Na verdade, a decretação de calamidade permite, de fato, dispensar a licitação para os bens, obras e serviços necessários ao atendimento da situação calamitosa, conforme art. 24, IV da Lei n.º 8.666/1993. Porém, este mesmo artigo da lei prevê mais 34 possibilidades de dispensa de licitação, que são usadas cotidianamente pelas administrações públicas. Então, seria este o principal motivo para se declarar o estado de calamidade em um município?
Com certeza, no momento em que vivemos, onde uma caixa com 50 máscaras cirúrgicas, que antes da pandemia era comercializada por menos de R$ 5 e depois chegou a ser vendida por mais de R$ 150, não há outra forma de comprar com agilidade para atender as demandas dos profissionais de saúde e a população, senão de forma direta, sem licitação. Além de outras inúmeras aquisições que deverão ser efetuadas da mesma maneira, com as devidas justificativas e correta instrução do processo administrativo. Mas, nem por isto é o principal motivo, muito menos o único, como muitos colocam, para a decretação da calamidade pública, pois a própria Lei Federal nº 13.979/2020, no seu art. 4º já prevê a dispensa de licitação para o enfrentamento da emergência de saúde pública de importância internacional decorrente do coronavírus.

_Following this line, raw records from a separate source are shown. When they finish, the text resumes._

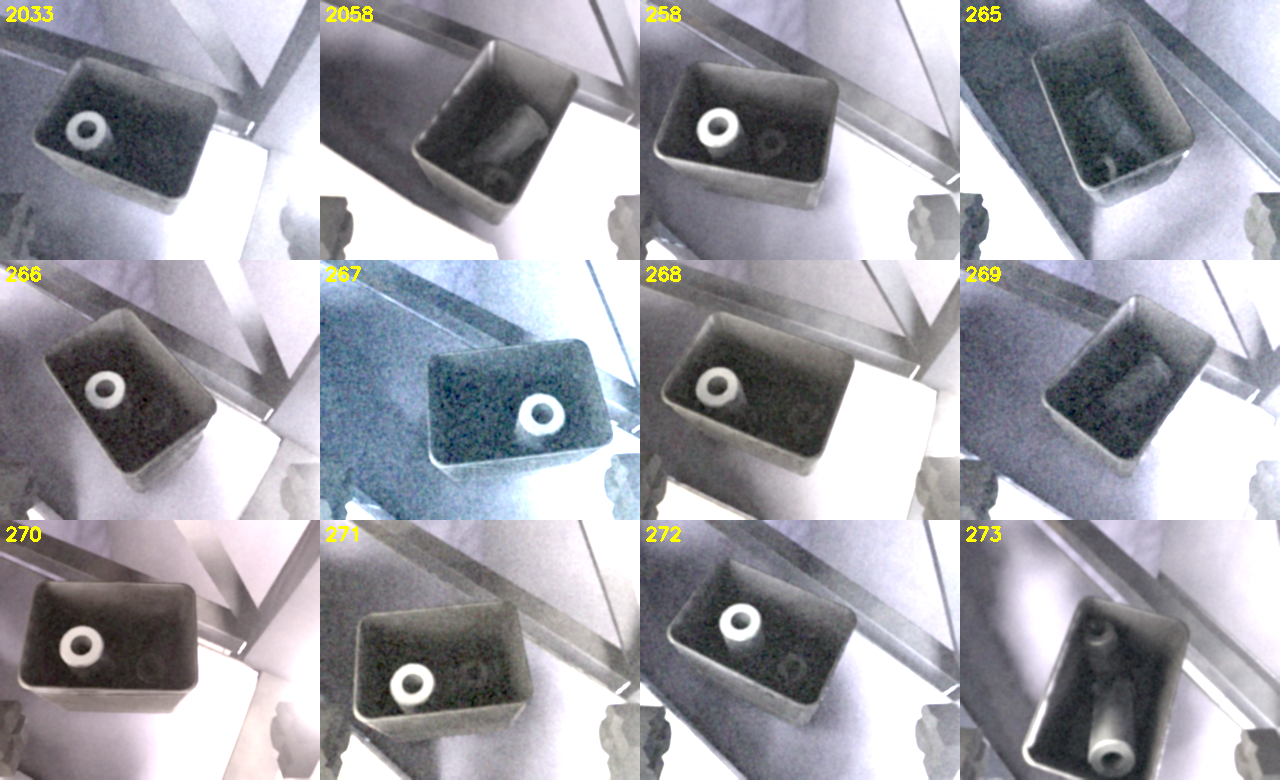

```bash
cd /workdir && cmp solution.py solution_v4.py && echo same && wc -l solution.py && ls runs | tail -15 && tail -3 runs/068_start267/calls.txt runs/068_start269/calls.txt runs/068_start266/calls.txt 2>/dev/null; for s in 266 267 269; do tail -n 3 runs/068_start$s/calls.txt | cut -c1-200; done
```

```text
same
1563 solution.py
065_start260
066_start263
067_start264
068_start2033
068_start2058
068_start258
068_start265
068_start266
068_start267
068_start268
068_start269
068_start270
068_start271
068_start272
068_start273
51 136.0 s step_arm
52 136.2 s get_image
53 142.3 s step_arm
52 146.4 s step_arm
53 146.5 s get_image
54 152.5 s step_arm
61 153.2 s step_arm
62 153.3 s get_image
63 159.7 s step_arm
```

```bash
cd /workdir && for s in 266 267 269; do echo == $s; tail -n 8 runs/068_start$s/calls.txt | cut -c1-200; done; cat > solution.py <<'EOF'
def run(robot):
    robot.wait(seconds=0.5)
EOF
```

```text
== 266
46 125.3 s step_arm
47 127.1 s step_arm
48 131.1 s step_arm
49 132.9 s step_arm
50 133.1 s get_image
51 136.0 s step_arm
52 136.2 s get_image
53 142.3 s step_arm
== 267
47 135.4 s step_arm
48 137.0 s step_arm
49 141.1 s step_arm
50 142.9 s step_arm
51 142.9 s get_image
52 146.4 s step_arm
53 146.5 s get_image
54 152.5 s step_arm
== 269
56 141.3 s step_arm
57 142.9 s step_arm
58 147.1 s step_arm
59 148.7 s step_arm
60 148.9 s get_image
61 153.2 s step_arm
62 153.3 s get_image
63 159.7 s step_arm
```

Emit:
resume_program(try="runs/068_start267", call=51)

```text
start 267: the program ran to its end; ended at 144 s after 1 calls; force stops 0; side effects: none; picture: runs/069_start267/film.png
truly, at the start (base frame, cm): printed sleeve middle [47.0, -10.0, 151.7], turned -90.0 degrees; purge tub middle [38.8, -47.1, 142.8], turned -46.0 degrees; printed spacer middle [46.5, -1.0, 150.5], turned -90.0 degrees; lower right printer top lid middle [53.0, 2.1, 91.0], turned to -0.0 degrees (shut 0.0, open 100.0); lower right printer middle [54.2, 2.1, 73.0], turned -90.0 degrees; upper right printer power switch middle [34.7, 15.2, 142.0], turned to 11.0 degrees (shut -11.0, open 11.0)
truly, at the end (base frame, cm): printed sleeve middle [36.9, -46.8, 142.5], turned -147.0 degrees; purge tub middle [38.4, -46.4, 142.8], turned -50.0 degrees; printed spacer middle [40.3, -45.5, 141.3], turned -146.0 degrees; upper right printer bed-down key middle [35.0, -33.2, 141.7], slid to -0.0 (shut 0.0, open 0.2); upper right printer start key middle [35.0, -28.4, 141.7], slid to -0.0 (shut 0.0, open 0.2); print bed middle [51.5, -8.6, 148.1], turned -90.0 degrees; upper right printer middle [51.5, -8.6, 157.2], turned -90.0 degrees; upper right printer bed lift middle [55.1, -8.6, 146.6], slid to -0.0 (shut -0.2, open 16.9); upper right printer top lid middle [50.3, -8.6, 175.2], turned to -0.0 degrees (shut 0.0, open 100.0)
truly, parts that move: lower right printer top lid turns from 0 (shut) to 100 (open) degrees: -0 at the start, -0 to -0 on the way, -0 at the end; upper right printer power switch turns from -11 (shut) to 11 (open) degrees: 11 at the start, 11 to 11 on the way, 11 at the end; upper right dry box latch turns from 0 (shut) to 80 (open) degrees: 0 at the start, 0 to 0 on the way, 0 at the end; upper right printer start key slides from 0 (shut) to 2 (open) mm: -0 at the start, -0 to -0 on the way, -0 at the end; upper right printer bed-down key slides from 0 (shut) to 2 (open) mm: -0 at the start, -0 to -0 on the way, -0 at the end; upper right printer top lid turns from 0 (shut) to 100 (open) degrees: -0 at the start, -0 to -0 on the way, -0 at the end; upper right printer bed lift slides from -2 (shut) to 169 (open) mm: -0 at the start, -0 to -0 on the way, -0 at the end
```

Os aspectos da calamidade pública
Então, por que decretar o estado de calamidade pública? Primeiramente, devemos entender quando ocorre o estado de calamidade, que é quando acontece algum desastre, natural ou não, causando danos graves à sociedade e comprometendo a capacidade de resposta do poder público. Para isto, é necessário que dos três danos – humanos, materiais ou ambientais – pelo menos existam dois. No caso da covid-19, seriam os danos humanos (saúde e vida das pessoas) e materiais (prejuízos econômicos). Logo, vivemos de fato um momento de calamidade pública.
Os efeitos do estado de calamidade na gestão pública
Confirmado o estado de calamidade pública, resta a sua decretação e o que isto impacta na gestão pública. Isto significa a aplicação imediata do art. 65 da Lei Complementar n.º 101/2000 – LRF – que no seu inciso I suspende os prazos de ajustes das despesas com pessoal e da dívida consolidada, que serve para que não ocorra, quando do extrapolamento dos índices de pessoal e endividamento, as seguintes proibições: do ente receber transferências voluntárias, de obter concessão de garantias de outros entes para financiamentos, e de contratar operações de crédito. As aplicações destas proibições seriam prejudiciais para o aumento da capacidade de resposta financeira de um município que precisa efetuar ações de enfrentamento da covid-19.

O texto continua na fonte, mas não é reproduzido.